A parallel analysis was applied to each cohort (Emory, Baylor), separately to examine the robustness of the results across clinical sites. The type II Wald chi square ANOVA for the Baylor cohort revealed a significant effect for bias score [fixed-effect estimate = −3.05, Chi square = 32.64, Pr (>χ2) < 0.0001; Table 4], such that more negative bias scores were associated with higher HDRS-17 scores, and with weeks since surgical implantation [fixed-effect estimate = −1.47, Chi square = 64.19, Pr (>χ2) < 0.0001; Table 4], such that greater time elapsed in the study was associated with a decrease in HDRS-17 scores. This finding was echoed in the Emory cohort for both bias score [fixed-effect estimate = −0.70, Chi square = 6.06, Pr (>χ2) < 0.014; Table 5] and weeks since implantation [fixed-effect estimate = −0.32, Chi square = 1653.82, Pr (>χ2) < 0.0001; Table 5].
To further validate our findings, we conducted a leave-one-(patient)-out cross-validation (LOOCV) analysis to predict HDRS-17 scores from bias scores while incorporating the effects of valence, intensity, and week as in the aforementioned linear model for the combined cohort dataset (see methods). Results suggest that the mixed effects of bias score, valence and intensity explain a moderate amount of the variability in HDRS scores per week within each subject [MR − squared (SD) = 0.46(0.28); T(9) = 5.04, p < 0.001].
3.1 Control analysis: stimulation status effect on bias ratings
To determine if stimulation status could be excluded from the fixed effects of the HDRS~Bias linear model, a separate linear mixed-effects model was fitted to determine if stimulation status had a significant effect on bias scores (Bias~Stim). This resulted in the following linear mixed-effects model: [Bias Score ~ Stimulation Status + “Days Since Surgical Implant of DBS Electrodes” + Valence + Intensity + (1|Subject ID); Supplementary Table S1]. There was not a significant effect of stimulation status on bias scores (p = 0.53), so the fixed effect of stimulation status was excluded from our linear mixed-effects model predicting HDRS-17 scores (for further information, see Methods: Linear Modeling).
4 Discussion
Previous studies have demonstrated modulation of affective bias in depressed patients undergoing oral antidepressant treatment (Harmer et al., 2004, 2009a,b; Roiser et al., 2012; Harmer, 2013). Here we report the first instance in which this effect is observed in patients with treatment-resistant depression, and those undergoing deep brain stimulation. Specifically, we show that affective bias scores track with clinical depression evaluations over the longitudinal time course of DBS therapy in patients studied at two academic medical centers. Furthermore, we demonstrate the applicability of affective bias as a read-out of long-term DBS therapy.

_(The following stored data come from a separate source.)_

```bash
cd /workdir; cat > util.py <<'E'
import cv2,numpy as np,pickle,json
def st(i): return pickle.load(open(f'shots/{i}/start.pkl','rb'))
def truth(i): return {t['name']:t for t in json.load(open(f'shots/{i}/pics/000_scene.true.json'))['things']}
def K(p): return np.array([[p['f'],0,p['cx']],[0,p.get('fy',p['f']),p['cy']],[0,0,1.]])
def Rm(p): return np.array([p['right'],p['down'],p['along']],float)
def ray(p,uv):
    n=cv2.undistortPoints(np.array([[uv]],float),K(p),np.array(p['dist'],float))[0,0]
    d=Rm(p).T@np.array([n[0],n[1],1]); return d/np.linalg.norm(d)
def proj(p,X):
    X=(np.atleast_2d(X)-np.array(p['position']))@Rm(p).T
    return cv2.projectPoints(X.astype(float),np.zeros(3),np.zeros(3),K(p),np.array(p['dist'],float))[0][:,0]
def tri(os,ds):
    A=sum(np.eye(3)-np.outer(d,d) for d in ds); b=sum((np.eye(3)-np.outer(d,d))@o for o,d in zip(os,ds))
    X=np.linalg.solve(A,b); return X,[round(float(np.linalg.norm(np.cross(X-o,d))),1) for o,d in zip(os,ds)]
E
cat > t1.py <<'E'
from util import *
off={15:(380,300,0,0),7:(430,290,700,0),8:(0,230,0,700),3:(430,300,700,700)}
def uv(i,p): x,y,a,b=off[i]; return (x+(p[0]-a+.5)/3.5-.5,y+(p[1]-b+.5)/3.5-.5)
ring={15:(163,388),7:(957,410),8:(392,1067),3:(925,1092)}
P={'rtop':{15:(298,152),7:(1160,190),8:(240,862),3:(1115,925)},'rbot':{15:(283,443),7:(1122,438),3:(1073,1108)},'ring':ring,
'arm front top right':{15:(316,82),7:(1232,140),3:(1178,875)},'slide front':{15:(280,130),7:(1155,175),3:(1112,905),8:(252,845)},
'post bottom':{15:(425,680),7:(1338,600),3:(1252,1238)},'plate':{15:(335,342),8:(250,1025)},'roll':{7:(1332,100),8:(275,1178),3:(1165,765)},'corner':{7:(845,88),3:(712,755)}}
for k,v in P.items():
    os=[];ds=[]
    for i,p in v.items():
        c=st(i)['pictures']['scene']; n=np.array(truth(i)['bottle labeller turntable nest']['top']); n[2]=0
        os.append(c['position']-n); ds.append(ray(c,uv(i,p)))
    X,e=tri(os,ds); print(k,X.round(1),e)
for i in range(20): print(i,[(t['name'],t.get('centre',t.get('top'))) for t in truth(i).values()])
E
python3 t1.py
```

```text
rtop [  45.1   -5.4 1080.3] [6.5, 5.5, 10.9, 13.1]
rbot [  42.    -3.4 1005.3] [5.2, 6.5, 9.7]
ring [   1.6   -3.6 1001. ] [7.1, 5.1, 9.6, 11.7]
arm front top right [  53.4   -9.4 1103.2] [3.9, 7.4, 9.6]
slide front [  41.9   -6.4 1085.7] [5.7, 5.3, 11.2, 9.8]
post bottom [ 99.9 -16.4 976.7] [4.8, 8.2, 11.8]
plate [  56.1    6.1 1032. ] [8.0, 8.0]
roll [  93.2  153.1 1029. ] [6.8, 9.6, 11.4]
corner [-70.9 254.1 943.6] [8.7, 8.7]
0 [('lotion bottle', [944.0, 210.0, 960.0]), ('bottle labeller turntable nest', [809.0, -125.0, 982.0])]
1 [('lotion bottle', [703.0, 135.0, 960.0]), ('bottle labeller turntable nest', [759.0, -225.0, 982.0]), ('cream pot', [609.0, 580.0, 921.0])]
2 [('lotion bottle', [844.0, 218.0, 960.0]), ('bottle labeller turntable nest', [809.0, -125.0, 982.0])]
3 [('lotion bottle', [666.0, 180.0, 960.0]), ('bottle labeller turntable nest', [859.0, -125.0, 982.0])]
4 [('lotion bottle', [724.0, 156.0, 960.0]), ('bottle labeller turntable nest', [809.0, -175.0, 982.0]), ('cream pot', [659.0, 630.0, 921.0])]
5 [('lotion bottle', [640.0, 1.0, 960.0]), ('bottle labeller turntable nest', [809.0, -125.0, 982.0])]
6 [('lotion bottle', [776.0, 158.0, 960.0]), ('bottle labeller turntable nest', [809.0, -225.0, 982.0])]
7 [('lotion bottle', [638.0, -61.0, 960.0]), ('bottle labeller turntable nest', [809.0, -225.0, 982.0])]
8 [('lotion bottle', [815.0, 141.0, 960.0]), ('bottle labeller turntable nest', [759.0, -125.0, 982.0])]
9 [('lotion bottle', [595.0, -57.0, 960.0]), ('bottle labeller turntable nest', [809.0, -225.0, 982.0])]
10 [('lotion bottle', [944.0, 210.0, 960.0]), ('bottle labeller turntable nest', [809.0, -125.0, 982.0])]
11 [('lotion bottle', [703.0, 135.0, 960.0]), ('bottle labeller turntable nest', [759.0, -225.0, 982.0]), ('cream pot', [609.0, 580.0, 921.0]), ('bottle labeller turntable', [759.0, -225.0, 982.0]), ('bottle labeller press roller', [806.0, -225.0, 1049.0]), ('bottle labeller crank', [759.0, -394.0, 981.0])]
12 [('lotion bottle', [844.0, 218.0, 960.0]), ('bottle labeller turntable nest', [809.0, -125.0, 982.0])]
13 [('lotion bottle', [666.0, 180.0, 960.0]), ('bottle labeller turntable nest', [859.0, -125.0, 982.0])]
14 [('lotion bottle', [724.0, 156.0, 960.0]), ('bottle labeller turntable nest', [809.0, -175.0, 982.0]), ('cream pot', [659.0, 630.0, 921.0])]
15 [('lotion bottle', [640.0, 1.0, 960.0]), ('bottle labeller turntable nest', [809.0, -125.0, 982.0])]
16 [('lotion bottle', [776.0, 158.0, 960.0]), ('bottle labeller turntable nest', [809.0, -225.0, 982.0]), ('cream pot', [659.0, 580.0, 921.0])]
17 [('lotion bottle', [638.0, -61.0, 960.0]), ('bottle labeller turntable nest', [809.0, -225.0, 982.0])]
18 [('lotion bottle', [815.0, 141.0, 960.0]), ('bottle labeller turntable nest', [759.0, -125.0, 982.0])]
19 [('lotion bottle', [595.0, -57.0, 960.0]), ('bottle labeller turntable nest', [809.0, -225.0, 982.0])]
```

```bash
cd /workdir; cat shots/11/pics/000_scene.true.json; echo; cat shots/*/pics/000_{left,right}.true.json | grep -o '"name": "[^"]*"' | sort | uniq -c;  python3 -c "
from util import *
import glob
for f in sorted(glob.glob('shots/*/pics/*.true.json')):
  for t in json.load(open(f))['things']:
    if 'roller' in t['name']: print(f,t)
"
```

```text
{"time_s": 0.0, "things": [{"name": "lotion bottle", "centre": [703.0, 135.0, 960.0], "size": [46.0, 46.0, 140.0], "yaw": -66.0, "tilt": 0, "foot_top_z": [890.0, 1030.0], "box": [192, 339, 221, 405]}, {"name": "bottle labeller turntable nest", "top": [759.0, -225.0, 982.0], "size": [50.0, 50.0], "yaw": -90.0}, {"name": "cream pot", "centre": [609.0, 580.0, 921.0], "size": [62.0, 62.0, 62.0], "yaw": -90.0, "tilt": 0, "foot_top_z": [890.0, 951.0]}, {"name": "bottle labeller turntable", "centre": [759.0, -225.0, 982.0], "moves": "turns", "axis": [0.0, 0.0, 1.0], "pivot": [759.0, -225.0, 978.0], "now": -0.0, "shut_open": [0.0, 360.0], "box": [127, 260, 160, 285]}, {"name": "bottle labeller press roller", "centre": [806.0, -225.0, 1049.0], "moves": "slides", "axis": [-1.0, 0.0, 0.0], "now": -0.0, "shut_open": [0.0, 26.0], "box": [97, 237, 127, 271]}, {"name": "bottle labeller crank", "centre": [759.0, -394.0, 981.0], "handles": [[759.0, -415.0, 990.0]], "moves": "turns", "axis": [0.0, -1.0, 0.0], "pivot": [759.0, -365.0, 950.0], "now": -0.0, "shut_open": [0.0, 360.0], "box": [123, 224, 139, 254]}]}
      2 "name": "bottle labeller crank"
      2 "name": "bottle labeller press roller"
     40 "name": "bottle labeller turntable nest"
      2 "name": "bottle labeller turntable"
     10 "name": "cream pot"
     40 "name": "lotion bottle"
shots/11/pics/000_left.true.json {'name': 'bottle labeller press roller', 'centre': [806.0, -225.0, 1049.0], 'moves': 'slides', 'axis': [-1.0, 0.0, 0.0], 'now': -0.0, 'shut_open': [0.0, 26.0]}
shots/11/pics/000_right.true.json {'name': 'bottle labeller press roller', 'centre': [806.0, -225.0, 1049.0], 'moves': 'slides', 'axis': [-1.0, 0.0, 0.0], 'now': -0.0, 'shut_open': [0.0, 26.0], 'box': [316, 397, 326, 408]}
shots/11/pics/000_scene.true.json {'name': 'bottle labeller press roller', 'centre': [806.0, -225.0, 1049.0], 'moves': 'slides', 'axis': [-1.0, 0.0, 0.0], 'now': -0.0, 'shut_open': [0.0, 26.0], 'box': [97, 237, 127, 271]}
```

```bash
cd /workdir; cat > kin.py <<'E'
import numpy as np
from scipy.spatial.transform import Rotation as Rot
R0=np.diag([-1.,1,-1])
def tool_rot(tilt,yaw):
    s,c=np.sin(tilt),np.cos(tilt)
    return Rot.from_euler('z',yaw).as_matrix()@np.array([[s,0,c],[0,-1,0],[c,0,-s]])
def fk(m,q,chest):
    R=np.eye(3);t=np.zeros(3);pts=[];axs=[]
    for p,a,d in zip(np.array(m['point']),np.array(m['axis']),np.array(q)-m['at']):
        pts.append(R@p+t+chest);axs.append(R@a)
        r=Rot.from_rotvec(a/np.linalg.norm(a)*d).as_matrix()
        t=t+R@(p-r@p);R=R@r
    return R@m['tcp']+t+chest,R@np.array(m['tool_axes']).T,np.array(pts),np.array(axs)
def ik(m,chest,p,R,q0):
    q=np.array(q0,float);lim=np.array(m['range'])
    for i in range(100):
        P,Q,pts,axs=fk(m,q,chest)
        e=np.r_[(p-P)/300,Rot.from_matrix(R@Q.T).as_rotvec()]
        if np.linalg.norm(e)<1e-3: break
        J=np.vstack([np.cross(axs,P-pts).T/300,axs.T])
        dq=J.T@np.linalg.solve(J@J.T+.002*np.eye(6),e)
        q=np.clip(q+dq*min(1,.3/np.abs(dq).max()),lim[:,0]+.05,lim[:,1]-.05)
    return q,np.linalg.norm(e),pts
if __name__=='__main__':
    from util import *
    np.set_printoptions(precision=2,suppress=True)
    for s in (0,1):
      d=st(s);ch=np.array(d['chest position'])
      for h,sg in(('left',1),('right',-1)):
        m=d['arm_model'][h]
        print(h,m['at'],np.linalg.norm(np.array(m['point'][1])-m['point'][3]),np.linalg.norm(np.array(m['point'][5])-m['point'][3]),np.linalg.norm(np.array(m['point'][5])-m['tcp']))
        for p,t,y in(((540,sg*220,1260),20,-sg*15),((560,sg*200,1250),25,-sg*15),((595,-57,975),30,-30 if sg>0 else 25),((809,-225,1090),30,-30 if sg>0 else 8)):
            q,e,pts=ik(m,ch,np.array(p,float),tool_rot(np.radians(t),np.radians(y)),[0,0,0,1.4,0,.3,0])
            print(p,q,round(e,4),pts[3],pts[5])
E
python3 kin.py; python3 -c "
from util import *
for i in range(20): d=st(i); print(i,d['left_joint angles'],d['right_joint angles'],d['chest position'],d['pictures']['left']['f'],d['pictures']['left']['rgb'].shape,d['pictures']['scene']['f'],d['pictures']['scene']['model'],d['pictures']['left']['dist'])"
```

The efficacy of DBS has been difficult to establish in clinical trials: reports show highly-variable patient response (20–60%) and remission rates (9–50%) over a wide range of time periods (3 months – several years) in chronic stimulation targeting the SCC or VC/VS, with some studies showing comparable “response rates” between active and sham stimulation groups (Lozano et al., 2008; Delaloye and Holtzheimer, 2014). We believe a substantial portion of this variability could be ameliorated by shifting the focus away from self-reported mood inventories which rely on a patient's insight into their own emotional state, which is often impaired in mood disorders such as depression and can be easily influenced by external factors relating to the study. For example, depressed patients are more likely to suffer from alexithymia, a condition associated with difficulty describing one's own emotional experiences (Taylor, 1984; Hemming et al., 2019). Even healthy non-depressed patients are known to have difficulty remembering their affective experiences accurately over time, an effect which is exaggerated MDD populations (Köhler et al., 2015; Talarowska et al., 2016). Furthermore, in clinical DBS trials for TRD, factors such as the greater cost or invasiveness of DBS can lead to changes in self-reports of mood that result from placebo effects and do not necessarily reflect the patients' true emotional states (Davidson et al., 2020). Demand characteristics inherent to a voluntary clinical DBS trial for treatment-resistant depression can also result in changes in a patient's self-report of mood to fit the goals of the study, and a patient's own expectations and optimism about the DBS treatment can result in subconscious changes in self-reports of mood that do not reflect true changes in their emotional state (Davidson et al., 2020). These inherent limitations have given rise to a search for biomarkers of treatment response, including electrophysiological signatures (Alagapan et al., 2023), peripheral nervous system markers (Riva-Posse et al., 2018), and as in the current report, cognitive proxies (Hilimire et al., 2015).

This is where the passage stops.